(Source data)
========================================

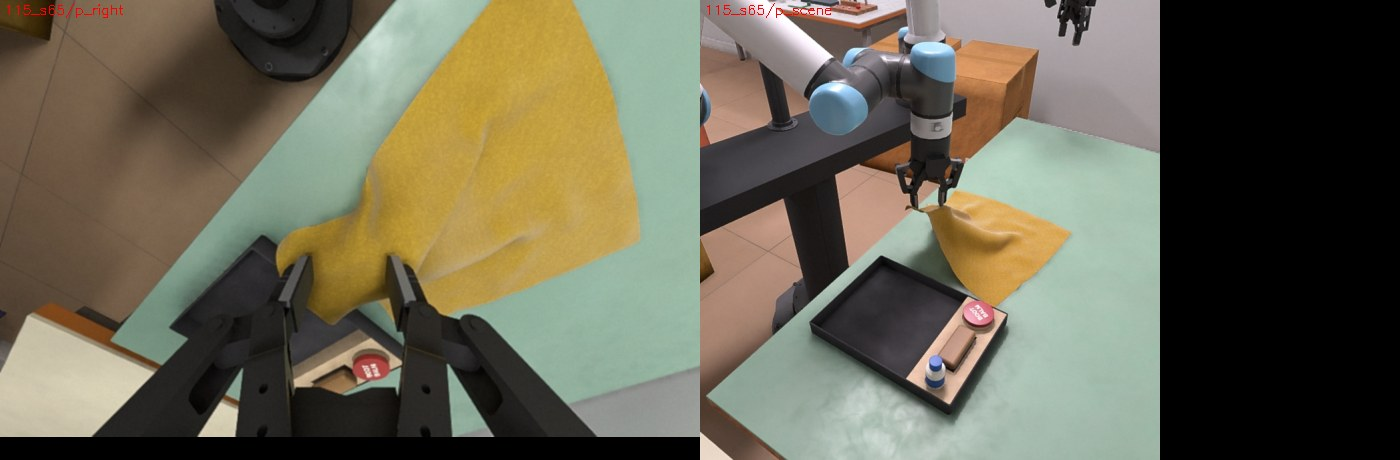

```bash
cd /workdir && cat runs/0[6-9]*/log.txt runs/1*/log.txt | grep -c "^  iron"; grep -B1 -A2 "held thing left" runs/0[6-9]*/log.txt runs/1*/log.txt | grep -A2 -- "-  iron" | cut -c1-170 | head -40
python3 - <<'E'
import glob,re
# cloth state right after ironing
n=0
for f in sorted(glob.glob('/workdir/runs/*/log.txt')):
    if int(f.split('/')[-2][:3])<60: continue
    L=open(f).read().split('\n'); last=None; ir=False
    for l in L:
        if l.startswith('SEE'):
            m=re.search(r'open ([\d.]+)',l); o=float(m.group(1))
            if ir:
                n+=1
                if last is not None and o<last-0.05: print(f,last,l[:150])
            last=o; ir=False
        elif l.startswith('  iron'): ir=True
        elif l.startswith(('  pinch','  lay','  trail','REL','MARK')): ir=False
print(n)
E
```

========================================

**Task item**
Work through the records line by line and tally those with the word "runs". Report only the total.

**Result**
2